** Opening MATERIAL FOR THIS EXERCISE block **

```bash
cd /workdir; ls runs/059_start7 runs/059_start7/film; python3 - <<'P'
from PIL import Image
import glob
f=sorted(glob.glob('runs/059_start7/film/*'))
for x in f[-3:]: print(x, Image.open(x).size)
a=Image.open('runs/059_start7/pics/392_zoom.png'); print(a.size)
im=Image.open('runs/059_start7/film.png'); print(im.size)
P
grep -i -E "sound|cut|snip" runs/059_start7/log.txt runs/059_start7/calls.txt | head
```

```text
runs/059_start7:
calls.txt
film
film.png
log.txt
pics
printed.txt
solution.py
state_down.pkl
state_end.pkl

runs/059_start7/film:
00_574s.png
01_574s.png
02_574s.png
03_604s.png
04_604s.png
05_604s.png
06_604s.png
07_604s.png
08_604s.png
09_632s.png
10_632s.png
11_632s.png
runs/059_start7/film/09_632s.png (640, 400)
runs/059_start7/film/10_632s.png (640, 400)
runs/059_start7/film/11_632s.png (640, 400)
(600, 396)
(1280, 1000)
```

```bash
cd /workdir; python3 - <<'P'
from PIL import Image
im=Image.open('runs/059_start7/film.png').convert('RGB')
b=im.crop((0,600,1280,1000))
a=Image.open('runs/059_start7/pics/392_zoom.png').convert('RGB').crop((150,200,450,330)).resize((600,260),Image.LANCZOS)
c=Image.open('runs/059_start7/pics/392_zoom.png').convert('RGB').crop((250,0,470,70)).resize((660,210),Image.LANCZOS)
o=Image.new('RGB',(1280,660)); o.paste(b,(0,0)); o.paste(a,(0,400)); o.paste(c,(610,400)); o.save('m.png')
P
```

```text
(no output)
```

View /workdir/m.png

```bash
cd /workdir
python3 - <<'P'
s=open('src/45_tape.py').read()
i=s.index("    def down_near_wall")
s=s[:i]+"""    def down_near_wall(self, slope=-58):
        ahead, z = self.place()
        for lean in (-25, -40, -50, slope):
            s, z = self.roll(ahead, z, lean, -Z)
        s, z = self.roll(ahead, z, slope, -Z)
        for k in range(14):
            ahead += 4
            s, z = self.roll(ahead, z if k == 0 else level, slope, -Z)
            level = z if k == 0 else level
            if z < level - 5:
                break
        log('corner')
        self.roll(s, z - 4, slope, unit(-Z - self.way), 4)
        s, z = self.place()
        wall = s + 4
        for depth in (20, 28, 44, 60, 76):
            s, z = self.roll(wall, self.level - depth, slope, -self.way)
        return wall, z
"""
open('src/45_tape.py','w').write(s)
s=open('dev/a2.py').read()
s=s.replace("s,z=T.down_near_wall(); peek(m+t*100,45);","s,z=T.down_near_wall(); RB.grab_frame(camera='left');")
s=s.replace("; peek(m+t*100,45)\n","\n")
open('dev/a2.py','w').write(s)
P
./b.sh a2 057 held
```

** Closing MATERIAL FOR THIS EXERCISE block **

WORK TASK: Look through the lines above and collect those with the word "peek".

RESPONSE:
s=s.replace("s,z=T.down_near_wall(); peek(m+t*100,45);","s,z=T.down_near_wall(); RB.grab_frame(camera='left');")
s=s.replace("; peek(m+t*100,45)\n","\n")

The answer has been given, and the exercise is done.